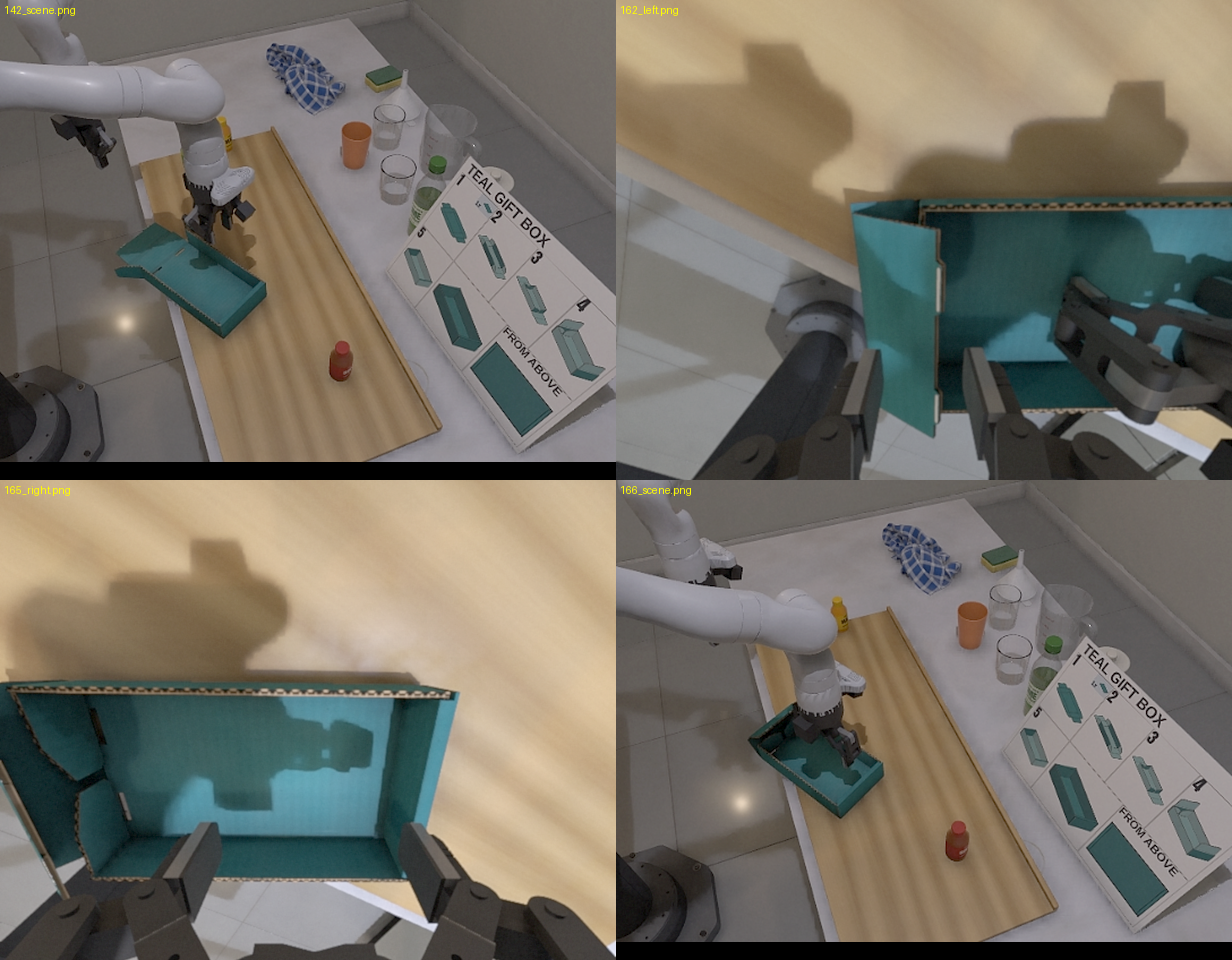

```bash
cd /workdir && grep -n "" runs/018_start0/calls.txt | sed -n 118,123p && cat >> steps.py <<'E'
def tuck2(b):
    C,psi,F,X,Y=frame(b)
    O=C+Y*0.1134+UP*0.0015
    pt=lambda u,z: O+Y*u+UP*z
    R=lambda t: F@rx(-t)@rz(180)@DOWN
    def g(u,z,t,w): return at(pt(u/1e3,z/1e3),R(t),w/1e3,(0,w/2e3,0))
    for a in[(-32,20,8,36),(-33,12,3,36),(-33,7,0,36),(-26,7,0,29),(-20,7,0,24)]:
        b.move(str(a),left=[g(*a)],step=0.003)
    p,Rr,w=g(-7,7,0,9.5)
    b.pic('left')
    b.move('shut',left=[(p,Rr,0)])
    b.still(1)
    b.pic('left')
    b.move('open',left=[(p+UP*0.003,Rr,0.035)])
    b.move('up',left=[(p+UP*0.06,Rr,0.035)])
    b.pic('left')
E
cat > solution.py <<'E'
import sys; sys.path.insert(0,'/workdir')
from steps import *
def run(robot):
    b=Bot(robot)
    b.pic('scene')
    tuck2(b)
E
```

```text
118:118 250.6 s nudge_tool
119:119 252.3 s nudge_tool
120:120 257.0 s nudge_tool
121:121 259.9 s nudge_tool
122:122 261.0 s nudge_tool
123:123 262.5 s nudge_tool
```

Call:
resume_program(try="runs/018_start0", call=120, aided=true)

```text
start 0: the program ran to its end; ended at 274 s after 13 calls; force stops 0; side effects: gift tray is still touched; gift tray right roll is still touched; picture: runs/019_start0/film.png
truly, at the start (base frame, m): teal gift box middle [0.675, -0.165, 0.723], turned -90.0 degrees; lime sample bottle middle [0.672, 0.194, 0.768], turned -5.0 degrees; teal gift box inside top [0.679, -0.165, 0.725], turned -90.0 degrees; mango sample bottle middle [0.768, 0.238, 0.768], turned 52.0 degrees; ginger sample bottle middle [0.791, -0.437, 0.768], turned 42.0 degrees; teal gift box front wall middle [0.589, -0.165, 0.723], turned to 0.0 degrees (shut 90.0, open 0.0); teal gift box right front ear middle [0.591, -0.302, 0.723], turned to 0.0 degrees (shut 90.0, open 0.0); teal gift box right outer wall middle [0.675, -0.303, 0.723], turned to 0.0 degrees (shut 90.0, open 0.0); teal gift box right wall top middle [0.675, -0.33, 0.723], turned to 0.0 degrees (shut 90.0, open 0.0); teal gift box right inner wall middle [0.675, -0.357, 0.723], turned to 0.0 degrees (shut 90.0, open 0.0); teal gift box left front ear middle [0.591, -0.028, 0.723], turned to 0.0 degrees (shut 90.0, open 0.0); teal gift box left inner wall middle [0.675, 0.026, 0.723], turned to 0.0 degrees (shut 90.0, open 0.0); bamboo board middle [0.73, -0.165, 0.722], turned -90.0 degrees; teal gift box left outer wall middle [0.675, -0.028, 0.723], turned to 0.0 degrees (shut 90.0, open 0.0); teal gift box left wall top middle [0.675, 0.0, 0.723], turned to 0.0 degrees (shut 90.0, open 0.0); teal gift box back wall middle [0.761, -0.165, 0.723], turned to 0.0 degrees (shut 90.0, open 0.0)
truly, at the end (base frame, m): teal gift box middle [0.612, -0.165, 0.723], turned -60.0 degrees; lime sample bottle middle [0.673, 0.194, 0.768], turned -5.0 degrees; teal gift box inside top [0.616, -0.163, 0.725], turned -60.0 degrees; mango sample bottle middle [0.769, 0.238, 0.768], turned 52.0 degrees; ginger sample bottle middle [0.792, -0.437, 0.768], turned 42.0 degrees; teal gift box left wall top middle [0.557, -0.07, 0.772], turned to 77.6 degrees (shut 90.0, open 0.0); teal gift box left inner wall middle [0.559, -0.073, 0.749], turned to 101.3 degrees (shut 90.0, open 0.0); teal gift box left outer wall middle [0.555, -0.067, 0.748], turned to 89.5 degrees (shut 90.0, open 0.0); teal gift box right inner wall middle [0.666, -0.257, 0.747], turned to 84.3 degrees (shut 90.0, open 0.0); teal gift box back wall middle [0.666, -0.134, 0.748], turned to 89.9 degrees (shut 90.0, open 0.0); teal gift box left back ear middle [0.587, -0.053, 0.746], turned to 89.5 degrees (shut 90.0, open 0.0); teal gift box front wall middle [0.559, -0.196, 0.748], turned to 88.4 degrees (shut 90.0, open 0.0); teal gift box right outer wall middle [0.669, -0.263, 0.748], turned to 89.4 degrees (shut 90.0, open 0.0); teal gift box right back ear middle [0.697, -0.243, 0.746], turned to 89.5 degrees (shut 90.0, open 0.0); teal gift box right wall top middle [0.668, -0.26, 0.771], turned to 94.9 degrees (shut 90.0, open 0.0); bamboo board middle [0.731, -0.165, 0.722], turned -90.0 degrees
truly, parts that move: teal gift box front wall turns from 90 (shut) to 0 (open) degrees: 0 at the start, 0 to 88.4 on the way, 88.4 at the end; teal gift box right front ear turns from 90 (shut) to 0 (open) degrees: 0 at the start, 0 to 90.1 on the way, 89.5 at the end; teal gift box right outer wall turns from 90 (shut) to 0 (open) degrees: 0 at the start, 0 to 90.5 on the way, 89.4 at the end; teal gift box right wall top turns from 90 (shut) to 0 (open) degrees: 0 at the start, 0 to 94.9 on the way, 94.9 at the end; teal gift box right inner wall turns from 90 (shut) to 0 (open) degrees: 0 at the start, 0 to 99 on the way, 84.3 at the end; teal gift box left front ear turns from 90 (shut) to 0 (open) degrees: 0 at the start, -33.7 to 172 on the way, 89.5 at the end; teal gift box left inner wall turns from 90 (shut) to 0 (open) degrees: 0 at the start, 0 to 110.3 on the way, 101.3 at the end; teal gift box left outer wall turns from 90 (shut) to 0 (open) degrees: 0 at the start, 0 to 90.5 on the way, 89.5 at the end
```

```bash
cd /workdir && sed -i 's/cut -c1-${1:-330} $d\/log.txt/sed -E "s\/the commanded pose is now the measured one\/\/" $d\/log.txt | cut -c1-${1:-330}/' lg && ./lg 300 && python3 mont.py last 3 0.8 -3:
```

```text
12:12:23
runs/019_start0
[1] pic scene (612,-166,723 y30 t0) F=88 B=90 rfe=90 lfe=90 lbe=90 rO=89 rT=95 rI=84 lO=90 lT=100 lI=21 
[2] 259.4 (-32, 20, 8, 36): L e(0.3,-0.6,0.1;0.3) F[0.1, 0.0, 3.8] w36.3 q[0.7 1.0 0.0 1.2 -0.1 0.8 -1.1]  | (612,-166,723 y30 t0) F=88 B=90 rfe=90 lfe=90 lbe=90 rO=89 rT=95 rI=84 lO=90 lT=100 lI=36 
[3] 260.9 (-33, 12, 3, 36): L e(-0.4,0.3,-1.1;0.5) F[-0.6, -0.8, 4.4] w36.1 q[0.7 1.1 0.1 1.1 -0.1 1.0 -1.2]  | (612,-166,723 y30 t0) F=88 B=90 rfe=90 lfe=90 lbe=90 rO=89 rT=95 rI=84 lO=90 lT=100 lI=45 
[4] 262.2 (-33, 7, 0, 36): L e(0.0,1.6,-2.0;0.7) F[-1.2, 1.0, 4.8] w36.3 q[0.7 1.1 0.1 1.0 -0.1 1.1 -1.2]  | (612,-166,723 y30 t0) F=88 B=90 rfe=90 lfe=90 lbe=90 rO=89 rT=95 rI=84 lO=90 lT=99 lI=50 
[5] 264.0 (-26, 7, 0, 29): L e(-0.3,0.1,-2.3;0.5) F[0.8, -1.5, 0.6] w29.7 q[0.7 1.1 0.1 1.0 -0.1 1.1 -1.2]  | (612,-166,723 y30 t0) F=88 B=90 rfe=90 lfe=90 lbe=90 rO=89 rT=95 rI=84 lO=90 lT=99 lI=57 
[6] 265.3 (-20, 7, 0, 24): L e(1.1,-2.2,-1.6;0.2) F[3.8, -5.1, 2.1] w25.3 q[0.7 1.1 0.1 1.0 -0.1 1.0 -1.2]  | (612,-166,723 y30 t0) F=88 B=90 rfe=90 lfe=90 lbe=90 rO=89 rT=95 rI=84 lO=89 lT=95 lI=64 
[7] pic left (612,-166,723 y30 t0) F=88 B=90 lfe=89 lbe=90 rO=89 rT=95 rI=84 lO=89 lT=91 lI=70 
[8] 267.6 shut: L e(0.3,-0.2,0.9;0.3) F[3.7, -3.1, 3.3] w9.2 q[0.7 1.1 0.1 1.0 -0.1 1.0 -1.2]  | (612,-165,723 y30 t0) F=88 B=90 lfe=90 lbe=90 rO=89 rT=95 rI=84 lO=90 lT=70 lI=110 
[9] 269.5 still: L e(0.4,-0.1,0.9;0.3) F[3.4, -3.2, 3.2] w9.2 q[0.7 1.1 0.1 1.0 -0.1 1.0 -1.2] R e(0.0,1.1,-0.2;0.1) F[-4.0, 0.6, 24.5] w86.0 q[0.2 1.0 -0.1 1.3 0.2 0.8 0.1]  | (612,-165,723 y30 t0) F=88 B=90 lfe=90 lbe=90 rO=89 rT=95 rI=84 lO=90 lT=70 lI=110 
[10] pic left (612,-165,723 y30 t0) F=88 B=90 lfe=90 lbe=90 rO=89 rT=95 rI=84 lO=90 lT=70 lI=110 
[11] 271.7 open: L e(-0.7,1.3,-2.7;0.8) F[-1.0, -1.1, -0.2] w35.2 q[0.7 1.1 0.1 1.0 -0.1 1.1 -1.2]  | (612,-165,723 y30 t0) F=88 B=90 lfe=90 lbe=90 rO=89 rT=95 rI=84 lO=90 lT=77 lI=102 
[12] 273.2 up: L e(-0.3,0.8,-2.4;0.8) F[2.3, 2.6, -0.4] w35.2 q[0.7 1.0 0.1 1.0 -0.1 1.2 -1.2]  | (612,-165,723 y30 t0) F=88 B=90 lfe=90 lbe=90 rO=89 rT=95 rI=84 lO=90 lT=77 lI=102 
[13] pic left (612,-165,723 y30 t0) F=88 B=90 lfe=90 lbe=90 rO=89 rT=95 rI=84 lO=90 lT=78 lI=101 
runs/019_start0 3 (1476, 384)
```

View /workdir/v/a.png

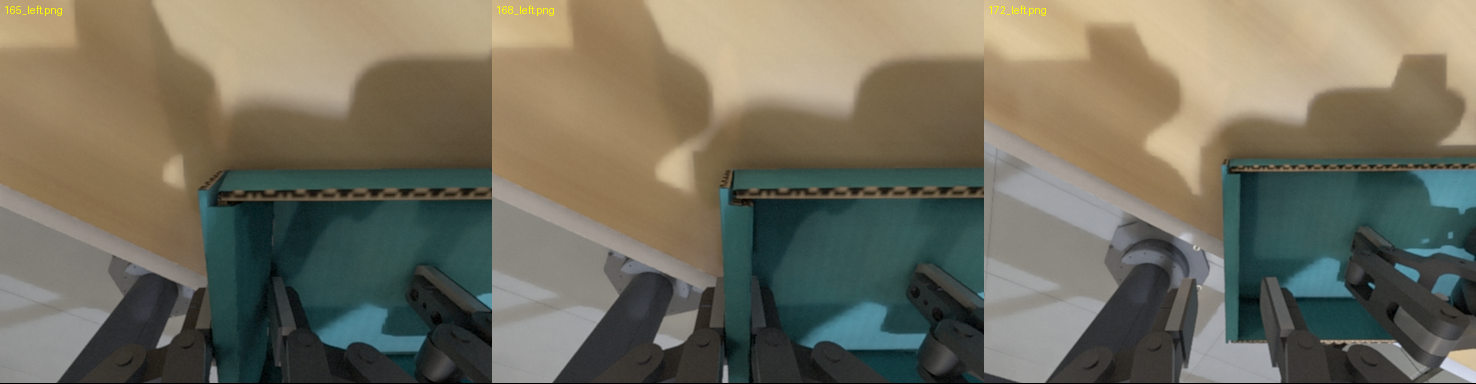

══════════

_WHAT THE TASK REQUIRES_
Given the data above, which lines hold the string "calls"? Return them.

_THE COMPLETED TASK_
cd /workdir && grep -n "" runs/018_start0/calls.txt | sed -n 118,123p && cat >> steps.py <<'E'
start 0: the program ran to its end; ended at 274 s after 13 calls; force stops 0; side effects: gift tray is still touched; gift tray right roll is still touched; picture: runs/019_start0/film.png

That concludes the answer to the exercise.